И тут снова возникает Танька. Она требует, чтоб я приступила к своим обязанностям. «Давай сделаем пробу. Я кое-что придумала иначе. Ты не полезешь на стремянку». Она тащит меня в свою чайную, будто не понимает, что там поминали папу, и для меня это всегда будет место, где поминали папу, и другим уже не станет никогда.
И ничего подобного. Оказался другой вход, парадный, кокетливые занавески были слегка поддернуты, как юбочки танцорок в старом водевиле «Лев Гурыч Синичкин». Пахло ванилью и Рождеством, какое уж там поминовение, если самое что ни на есть рождение. Белая стена была пуста, она требовала чего-то в центре или сбоку. Я бы пришпандорила на ней узкий вазон в цвет занавескам и вставила бы лилию на длинном стебле.
– Идем ко мне, – сказала Танька, и в голосе ее чувствовалось удовлетворение, что стою, разглядываю, значит, во мне идет творческий процесс. «Дура, – в ответ думаю я, – такую пошлость, как вазон с лилией, тебе придумает любая тетка, которая хоть раз в жизни имела перед собой белую стену. И если у нее не было ковра по записи или копии «Мишек» из худ. салона, или уж совсем крутых цветных авангардистских квадратов, кубов, шаров и прочей геометрии, купленных возле худ. салона, она бы пришла к вазону, и стало бы ей покойно, хорошо и совсем дешево. Мы идем в Танькин кабинет, кабинет главной чайницы, думаю я свои пакости.

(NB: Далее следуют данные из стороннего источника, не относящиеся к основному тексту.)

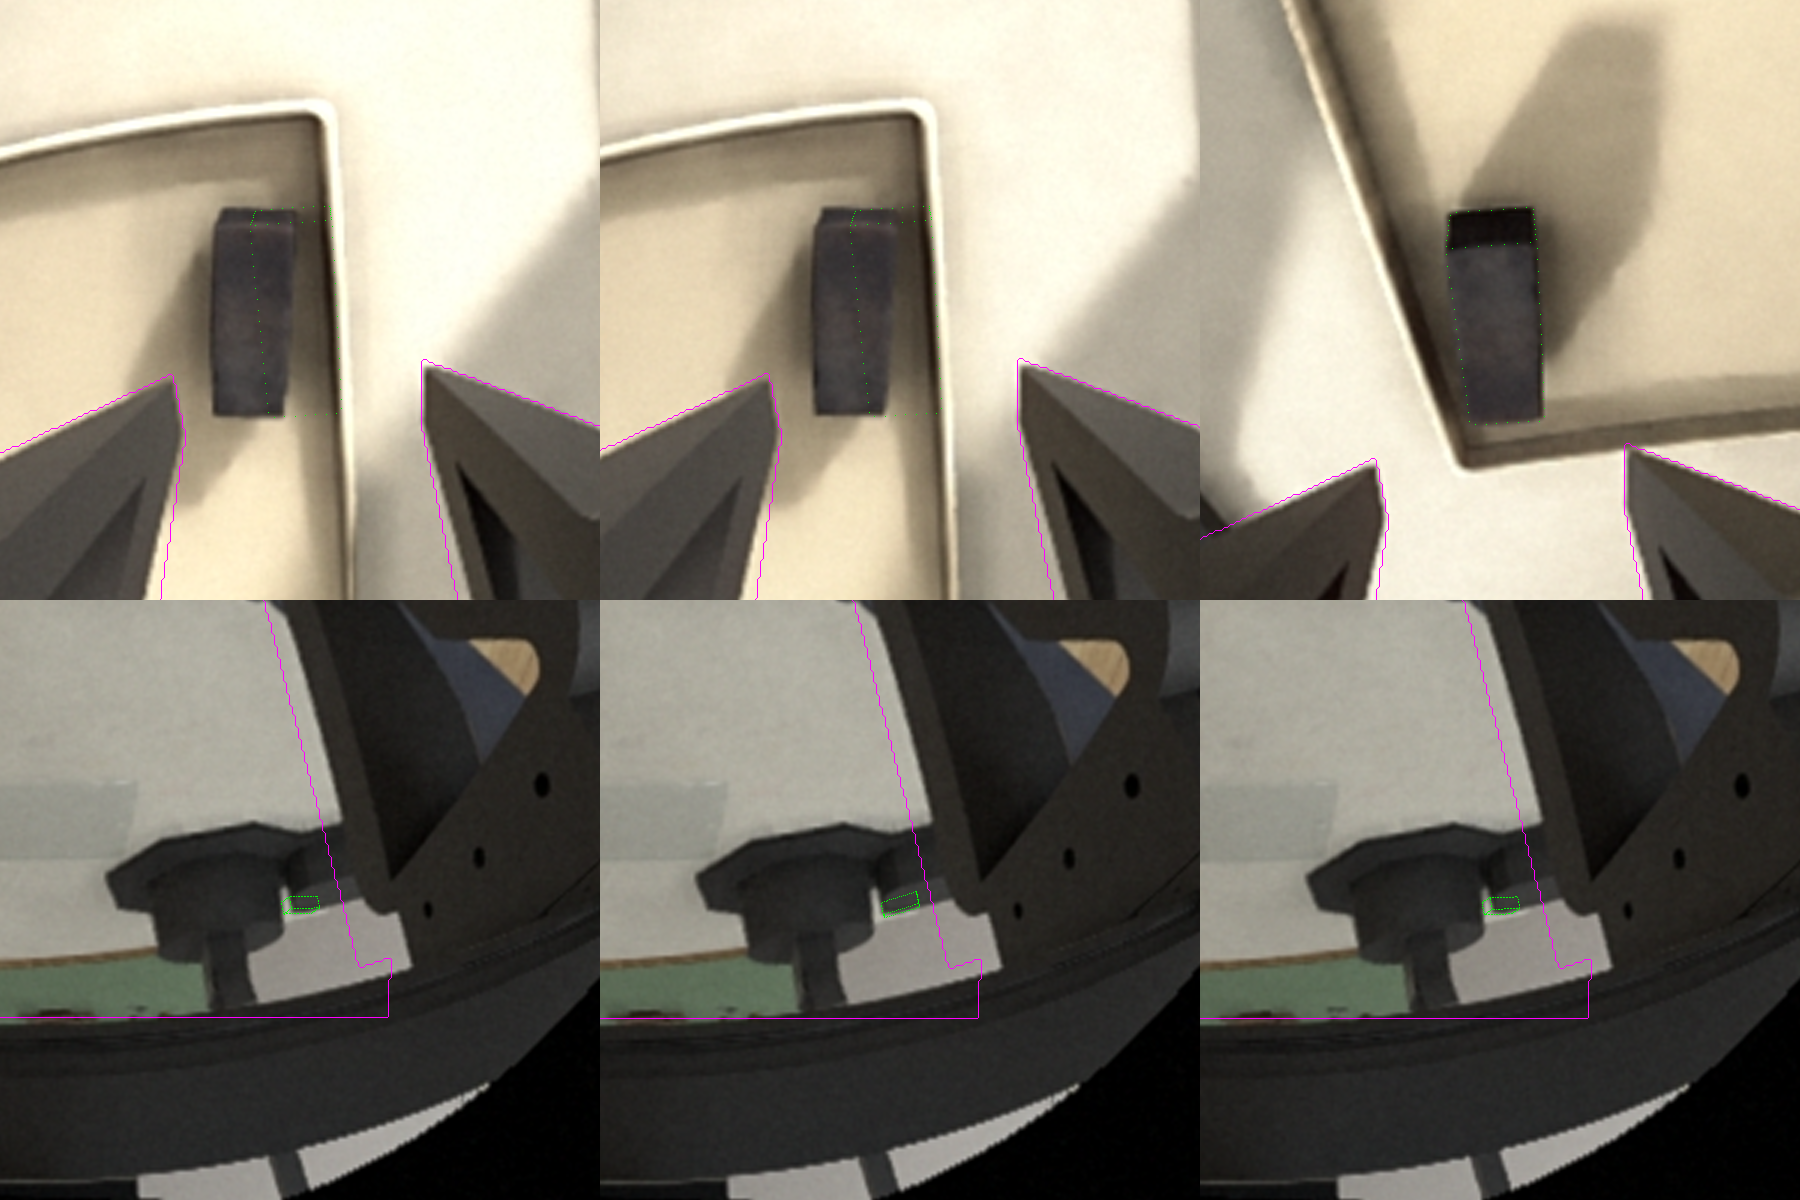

За столом сидит существо с огромными карими глазами и пышной, не кудрявой, а именно пышной шапкой волос. Она строит из письменных принадлежностей и другого подручного материала город на столе и водит по нему колпачок от ручки, который, конечно же, не колпачок, а что-то совсем другое, дружелюбно мыслящее, и она говорит ему тихо: «Подожди. Люди пришли». Потом она улыбается так, что у меня тихонечко колет в сердце, но это не боль, это восторг, умиление, потому что улыбается ангел.